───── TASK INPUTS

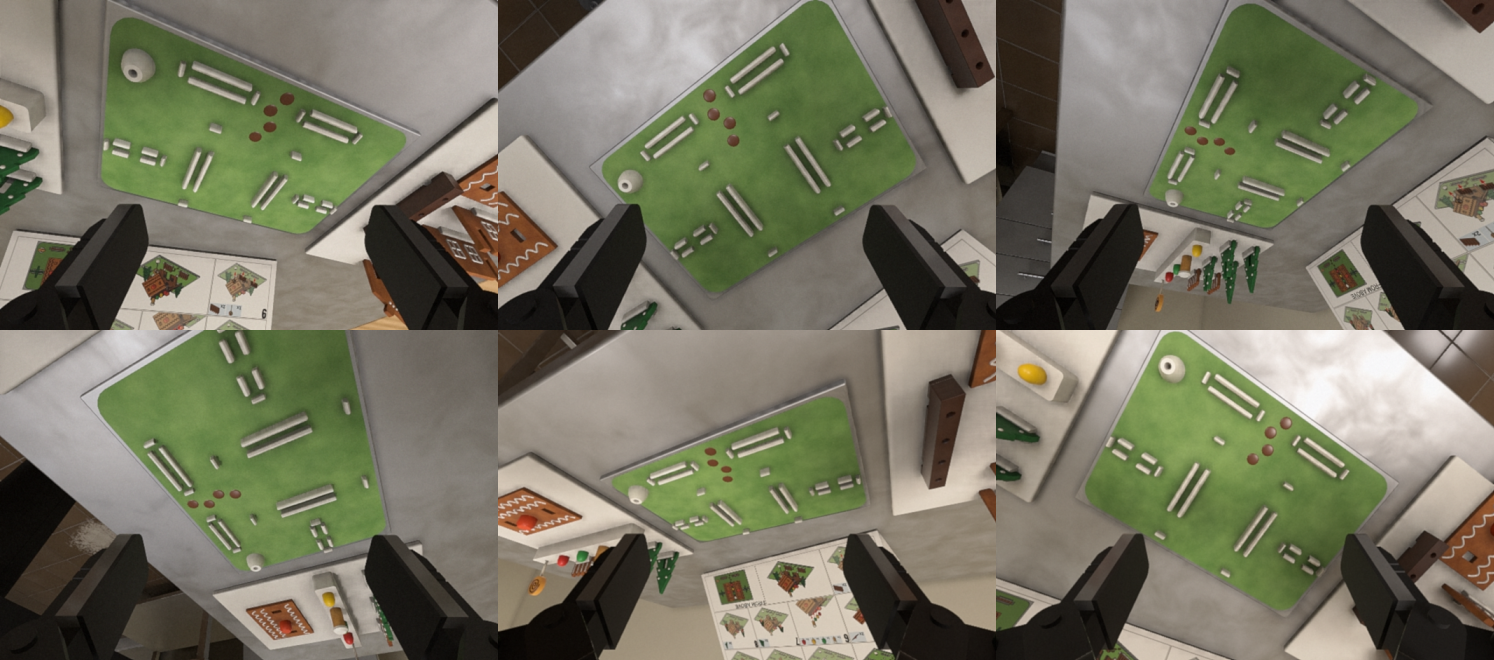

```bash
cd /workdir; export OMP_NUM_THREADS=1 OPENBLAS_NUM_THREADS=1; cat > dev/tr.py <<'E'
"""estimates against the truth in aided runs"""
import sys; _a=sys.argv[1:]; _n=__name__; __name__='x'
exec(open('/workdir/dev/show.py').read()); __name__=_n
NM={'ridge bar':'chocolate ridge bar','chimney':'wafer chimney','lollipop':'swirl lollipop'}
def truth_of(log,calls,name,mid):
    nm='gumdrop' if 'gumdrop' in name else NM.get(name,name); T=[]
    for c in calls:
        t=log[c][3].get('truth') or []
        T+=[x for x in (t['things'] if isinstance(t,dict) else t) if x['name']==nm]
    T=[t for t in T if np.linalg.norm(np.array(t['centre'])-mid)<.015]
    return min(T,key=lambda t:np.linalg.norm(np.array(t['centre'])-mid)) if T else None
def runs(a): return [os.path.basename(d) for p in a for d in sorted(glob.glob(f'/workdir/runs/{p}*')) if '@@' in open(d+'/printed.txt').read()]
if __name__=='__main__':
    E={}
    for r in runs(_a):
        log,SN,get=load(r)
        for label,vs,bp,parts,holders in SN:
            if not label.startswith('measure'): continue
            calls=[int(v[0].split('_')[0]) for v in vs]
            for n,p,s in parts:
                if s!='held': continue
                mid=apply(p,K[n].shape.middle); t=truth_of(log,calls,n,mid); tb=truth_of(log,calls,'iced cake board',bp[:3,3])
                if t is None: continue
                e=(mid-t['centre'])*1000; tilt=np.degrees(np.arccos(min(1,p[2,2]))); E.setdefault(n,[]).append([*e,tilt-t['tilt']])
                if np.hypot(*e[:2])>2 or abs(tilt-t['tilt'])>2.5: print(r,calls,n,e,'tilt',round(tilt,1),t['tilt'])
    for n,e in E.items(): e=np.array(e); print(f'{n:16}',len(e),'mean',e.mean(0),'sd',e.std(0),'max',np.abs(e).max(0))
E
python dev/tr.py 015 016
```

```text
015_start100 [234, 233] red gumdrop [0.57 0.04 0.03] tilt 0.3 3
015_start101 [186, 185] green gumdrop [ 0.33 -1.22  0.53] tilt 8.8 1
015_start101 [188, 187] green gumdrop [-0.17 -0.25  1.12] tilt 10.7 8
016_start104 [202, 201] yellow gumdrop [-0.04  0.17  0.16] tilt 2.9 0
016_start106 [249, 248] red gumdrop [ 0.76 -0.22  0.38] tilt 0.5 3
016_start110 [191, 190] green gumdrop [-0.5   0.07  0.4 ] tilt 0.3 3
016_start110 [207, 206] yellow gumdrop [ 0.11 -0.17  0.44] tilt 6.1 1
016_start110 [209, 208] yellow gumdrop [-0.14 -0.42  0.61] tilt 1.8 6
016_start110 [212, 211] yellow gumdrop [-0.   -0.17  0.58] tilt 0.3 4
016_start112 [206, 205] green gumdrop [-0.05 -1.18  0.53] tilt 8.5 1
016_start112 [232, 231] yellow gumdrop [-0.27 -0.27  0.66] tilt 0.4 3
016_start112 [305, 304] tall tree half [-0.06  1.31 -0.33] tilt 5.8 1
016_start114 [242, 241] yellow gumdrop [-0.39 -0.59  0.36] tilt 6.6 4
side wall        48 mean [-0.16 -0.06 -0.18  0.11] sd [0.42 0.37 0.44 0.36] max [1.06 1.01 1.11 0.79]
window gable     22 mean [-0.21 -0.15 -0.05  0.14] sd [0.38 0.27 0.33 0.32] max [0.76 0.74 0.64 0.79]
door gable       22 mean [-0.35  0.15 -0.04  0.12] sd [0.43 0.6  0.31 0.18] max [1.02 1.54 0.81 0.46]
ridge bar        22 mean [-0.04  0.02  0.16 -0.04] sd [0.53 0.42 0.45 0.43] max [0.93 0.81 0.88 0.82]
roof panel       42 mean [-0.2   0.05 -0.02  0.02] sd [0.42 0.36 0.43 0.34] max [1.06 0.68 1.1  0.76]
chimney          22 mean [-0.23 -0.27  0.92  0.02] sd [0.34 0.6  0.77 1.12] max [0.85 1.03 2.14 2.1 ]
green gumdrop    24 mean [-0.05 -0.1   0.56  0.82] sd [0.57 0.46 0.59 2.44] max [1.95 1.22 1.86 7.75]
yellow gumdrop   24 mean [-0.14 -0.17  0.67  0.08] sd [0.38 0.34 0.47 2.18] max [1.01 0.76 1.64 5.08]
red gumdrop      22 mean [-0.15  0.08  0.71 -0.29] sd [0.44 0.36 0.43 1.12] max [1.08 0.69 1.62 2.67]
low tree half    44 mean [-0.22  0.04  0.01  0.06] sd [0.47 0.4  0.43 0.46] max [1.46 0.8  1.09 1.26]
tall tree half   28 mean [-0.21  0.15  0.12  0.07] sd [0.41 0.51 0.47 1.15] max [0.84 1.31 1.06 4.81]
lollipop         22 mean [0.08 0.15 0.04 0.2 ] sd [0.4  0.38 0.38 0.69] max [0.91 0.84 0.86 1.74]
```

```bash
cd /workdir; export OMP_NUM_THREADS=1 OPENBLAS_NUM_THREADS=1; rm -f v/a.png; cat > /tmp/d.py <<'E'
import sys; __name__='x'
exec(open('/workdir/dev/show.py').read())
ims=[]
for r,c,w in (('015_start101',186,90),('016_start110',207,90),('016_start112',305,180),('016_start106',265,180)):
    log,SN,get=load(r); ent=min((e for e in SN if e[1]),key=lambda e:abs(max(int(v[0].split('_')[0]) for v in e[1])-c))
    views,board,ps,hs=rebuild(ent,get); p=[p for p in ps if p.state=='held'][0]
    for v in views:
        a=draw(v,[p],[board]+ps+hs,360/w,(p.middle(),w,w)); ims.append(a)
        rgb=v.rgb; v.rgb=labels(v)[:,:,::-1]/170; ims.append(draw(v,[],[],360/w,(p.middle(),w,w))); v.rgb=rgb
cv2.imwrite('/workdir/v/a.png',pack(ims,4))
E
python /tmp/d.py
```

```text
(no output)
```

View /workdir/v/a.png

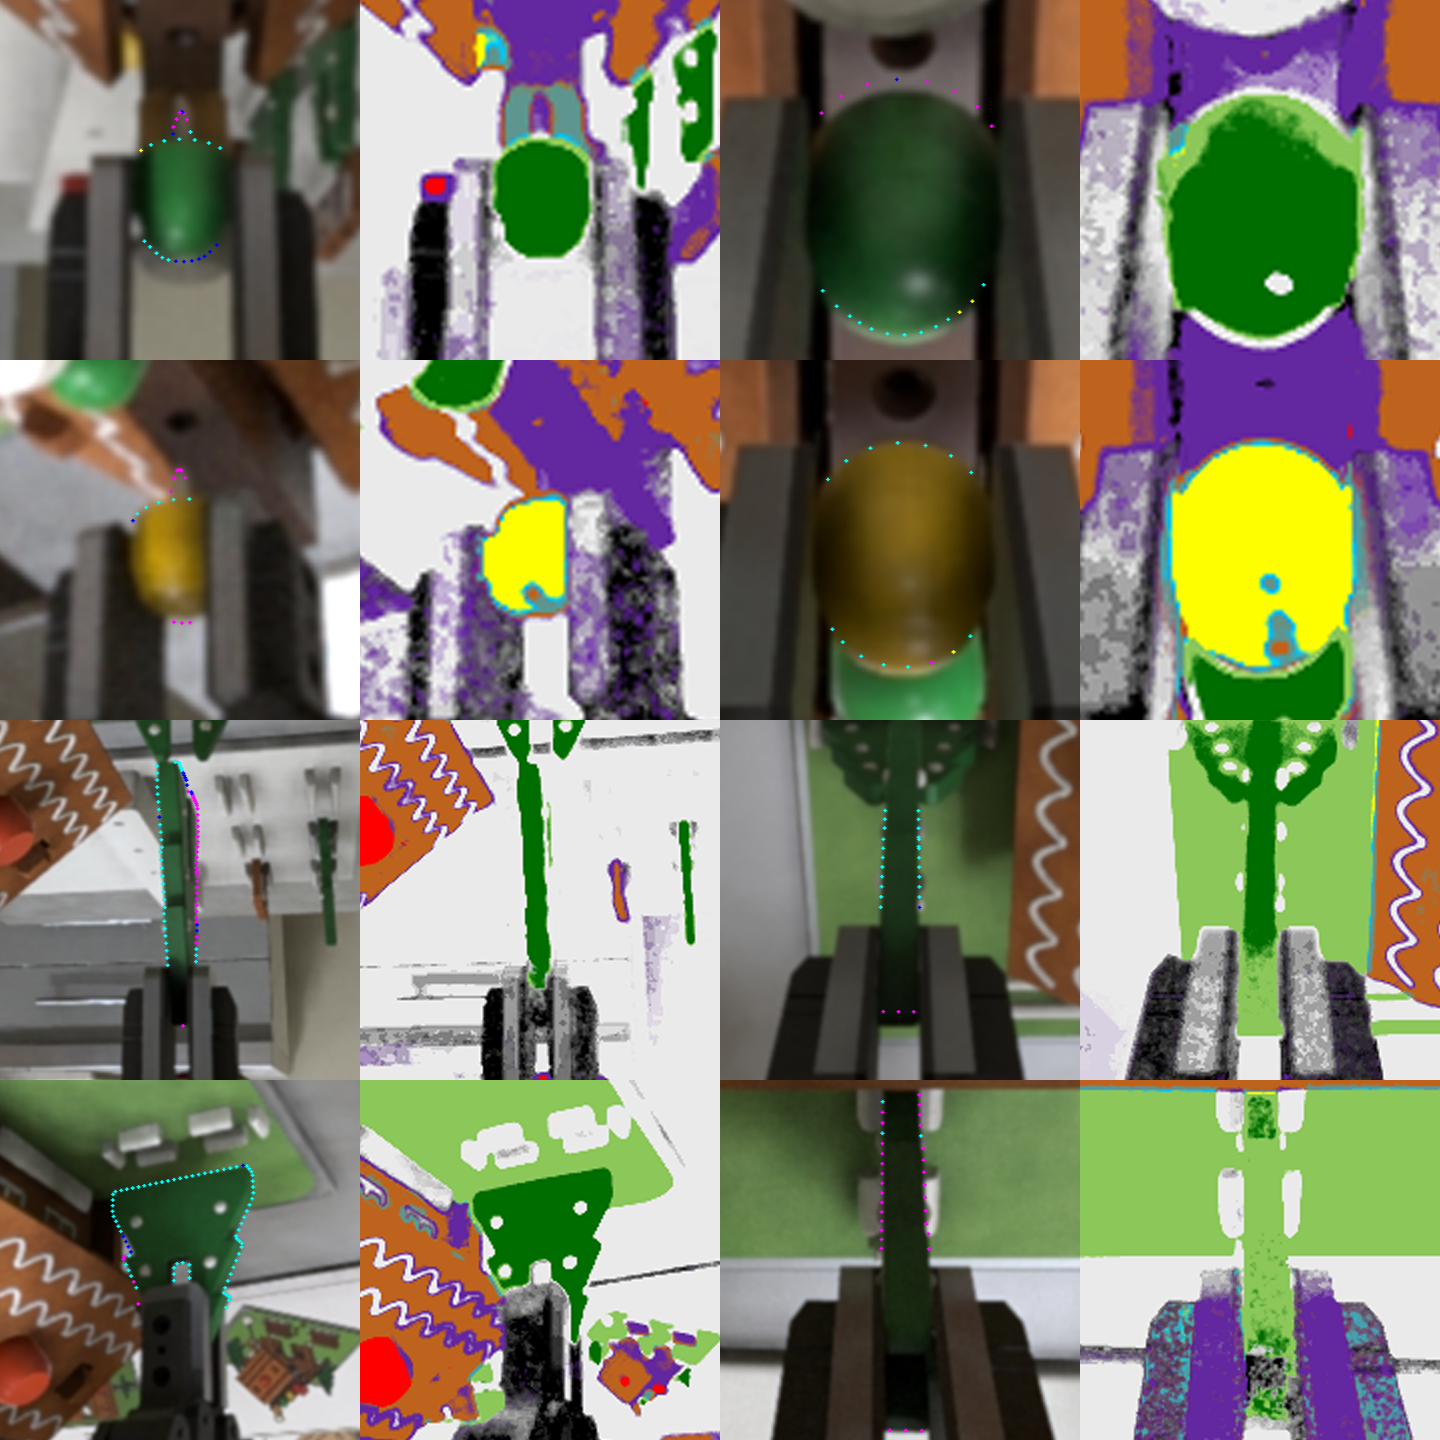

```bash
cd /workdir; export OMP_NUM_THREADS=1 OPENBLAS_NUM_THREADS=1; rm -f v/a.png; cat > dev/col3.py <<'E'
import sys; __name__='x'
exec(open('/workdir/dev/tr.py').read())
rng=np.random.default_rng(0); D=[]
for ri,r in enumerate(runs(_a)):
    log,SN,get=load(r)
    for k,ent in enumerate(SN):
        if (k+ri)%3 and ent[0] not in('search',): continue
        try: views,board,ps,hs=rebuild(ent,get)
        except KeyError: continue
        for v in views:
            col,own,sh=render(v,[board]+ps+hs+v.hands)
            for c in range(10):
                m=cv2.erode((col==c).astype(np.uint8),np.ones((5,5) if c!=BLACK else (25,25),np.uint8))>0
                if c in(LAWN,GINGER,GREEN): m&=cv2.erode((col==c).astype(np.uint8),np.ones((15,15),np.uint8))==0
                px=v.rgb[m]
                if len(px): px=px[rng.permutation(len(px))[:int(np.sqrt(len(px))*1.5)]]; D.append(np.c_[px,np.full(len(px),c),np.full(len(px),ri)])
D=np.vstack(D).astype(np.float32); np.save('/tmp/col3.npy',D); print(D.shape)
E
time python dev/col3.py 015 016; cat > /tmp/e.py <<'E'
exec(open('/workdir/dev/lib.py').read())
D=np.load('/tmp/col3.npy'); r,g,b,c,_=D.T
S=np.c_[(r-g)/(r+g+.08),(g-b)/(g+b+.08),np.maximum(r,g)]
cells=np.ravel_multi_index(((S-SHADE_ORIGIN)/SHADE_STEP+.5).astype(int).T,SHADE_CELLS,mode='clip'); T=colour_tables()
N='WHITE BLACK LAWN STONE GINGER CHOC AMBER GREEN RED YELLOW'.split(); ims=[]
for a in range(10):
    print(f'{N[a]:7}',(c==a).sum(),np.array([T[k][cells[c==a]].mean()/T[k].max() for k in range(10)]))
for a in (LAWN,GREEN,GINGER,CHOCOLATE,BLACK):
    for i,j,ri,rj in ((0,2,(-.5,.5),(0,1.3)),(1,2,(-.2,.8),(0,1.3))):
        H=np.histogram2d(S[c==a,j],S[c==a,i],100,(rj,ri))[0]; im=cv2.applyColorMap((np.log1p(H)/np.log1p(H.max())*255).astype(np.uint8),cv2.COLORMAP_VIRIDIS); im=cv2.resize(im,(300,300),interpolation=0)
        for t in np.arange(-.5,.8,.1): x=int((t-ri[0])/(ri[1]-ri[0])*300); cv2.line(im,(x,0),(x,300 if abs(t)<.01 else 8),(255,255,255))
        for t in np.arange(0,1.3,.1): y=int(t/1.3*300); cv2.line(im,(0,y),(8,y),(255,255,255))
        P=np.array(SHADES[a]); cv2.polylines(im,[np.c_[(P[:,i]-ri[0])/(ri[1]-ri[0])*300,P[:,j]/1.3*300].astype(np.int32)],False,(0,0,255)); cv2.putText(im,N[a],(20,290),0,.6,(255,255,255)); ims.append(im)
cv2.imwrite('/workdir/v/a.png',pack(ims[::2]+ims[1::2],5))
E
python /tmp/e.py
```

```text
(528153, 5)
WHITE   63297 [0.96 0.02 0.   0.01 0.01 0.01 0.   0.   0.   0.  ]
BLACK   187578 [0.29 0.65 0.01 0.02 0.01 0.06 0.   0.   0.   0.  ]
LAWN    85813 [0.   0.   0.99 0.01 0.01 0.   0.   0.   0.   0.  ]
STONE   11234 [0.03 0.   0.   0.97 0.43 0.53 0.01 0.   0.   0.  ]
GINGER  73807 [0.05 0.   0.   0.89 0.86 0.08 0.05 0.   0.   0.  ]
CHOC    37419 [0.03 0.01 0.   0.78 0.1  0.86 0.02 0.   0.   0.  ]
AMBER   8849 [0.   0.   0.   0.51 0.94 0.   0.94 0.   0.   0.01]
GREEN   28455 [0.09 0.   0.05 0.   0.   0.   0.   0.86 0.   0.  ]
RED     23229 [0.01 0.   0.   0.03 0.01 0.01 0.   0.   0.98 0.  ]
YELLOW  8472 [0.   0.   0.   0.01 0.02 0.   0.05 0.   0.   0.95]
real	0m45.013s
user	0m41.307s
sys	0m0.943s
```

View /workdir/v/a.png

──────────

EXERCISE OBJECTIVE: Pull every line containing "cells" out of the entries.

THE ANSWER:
cells=np.ravel_multi_index(((S-SHADE_ORIGIN)/SHADE_STEP+.5).astype(int).T,SHADE_CELLS,mode='clip'); T=colour_tables()
    print(f'{N[a]:7}',(c==a).sum(),np.array([T[k][cells[c==a]].mean()/T[k].max() for k in range(10)]))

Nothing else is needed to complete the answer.